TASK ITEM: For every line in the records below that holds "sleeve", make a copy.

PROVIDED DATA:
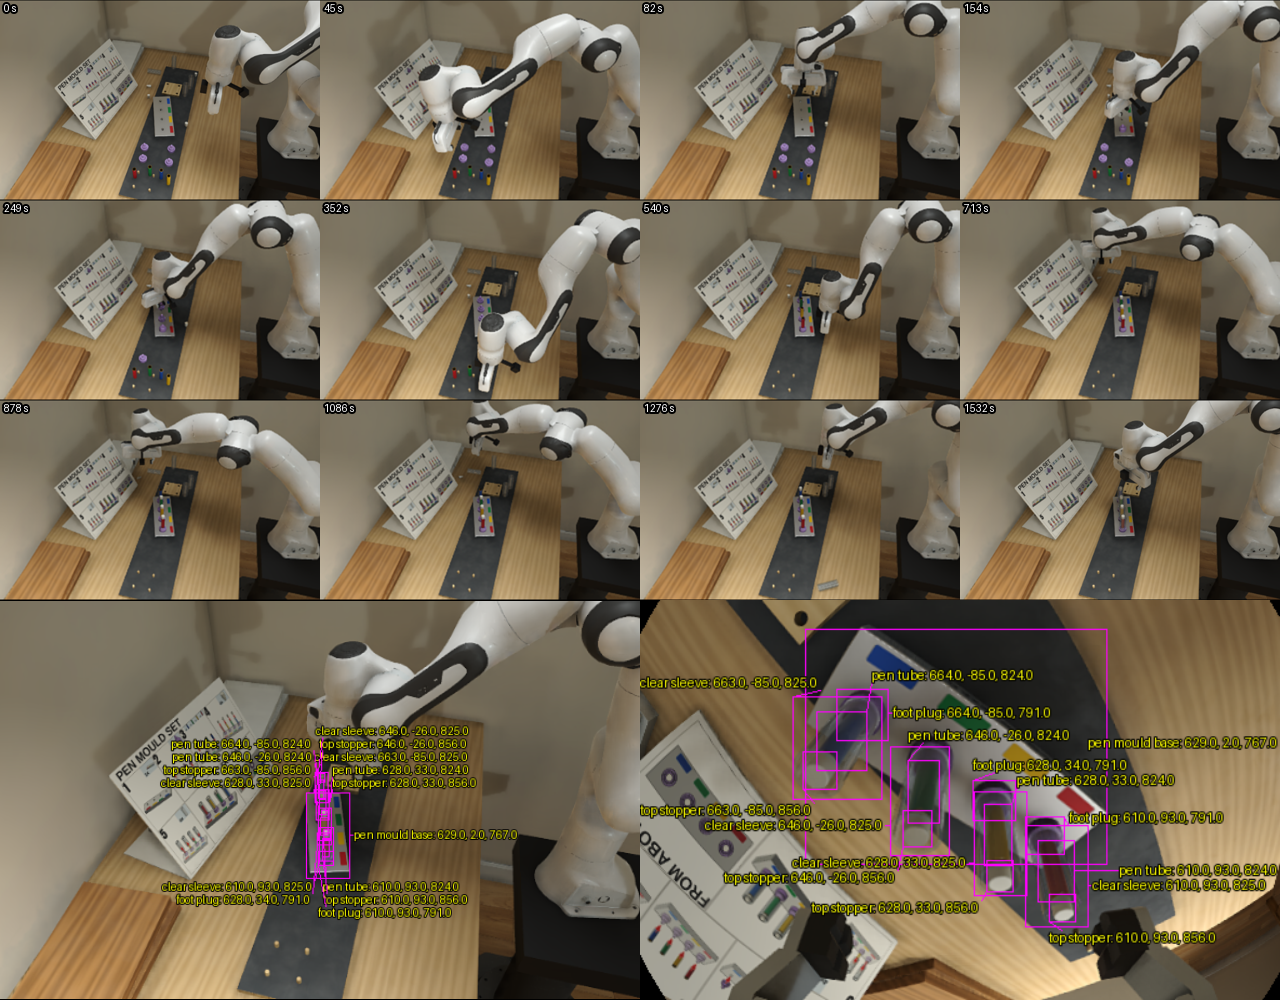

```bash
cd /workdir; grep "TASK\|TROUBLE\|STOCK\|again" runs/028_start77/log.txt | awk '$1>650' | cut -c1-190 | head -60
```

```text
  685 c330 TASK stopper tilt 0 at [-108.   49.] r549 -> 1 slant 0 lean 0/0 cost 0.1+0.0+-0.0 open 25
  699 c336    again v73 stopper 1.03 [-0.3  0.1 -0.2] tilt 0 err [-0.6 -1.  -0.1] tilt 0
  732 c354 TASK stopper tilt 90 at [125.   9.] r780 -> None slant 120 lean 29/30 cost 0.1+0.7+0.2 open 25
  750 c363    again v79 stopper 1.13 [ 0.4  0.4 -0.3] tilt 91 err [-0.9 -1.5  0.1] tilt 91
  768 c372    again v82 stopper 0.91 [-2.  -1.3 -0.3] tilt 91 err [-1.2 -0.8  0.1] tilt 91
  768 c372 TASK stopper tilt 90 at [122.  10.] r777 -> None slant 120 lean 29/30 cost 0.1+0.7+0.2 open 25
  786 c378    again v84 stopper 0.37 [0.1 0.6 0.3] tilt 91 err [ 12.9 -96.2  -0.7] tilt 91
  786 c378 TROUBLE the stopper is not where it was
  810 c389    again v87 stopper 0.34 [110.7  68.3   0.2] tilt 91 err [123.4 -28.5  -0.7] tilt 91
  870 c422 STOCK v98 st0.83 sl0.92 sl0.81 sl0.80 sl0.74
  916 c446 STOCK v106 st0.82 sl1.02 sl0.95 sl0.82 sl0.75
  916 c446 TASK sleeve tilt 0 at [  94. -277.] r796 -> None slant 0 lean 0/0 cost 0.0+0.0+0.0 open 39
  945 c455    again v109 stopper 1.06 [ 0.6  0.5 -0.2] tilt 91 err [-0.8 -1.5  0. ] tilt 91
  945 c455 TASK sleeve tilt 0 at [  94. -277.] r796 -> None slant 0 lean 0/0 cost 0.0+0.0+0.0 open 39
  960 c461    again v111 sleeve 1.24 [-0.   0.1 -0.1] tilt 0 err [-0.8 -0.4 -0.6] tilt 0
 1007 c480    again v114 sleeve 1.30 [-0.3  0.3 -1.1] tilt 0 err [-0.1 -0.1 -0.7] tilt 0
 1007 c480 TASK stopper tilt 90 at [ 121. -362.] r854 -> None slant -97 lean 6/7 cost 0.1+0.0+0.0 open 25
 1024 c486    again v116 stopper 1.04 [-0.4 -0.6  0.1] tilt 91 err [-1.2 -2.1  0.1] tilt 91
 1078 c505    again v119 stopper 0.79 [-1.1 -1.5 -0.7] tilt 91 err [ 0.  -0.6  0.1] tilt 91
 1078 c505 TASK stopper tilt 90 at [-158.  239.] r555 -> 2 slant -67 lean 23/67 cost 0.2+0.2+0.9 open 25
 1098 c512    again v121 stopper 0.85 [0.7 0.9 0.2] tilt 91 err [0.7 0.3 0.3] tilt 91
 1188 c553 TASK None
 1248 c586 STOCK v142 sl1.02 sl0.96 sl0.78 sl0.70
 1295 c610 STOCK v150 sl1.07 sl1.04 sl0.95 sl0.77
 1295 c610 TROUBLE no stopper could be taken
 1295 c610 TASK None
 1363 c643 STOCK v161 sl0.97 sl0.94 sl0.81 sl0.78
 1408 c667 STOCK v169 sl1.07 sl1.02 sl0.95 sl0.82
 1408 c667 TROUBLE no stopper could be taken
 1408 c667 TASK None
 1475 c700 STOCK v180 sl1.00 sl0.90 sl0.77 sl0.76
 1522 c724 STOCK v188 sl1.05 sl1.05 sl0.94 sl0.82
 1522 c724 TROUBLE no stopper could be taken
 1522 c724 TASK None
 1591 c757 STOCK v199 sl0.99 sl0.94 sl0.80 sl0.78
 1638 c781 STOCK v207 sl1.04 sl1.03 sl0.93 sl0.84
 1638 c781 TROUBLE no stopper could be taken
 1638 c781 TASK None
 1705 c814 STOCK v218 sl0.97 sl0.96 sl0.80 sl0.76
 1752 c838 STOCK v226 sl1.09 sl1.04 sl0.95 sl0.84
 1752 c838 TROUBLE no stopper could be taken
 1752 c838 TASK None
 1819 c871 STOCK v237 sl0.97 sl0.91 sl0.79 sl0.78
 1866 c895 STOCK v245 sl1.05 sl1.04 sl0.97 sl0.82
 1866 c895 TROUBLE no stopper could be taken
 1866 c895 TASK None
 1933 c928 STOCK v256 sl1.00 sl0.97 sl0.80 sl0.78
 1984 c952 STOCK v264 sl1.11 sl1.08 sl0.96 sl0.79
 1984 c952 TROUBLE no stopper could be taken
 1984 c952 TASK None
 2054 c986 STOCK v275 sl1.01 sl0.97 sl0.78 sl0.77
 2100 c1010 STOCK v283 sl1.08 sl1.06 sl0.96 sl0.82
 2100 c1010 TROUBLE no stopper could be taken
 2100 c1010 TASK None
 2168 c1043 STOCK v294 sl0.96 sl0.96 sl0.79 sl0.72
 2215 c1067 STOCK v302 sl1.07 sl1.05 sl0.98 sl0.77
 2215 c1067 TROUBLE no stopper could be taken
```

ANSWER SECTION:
  916 c446 TASK sleeve tilt 0 at [  94. -277.] r796 -> None slant 0 lean 0/0 cost 0.0+0.0+0.0 open 39
  945 c455 TASK sleeve tilt 0 at [  94. -277.] r796 -> None slant 0 lean 0/0 cost 0.0+0.0+0.0 open 39
  960 c461    again v111 sleeve 1.24 [-0.   0.1 -0.1] tilt 0 err [-0.8 -0.4 -0.6] tilt 0
 1007 c480    again v114 sleeve 1.30 [-0.3  0.3 -1.1] tilt 0 err [-0.1 -0.1 -0.7] tilt 0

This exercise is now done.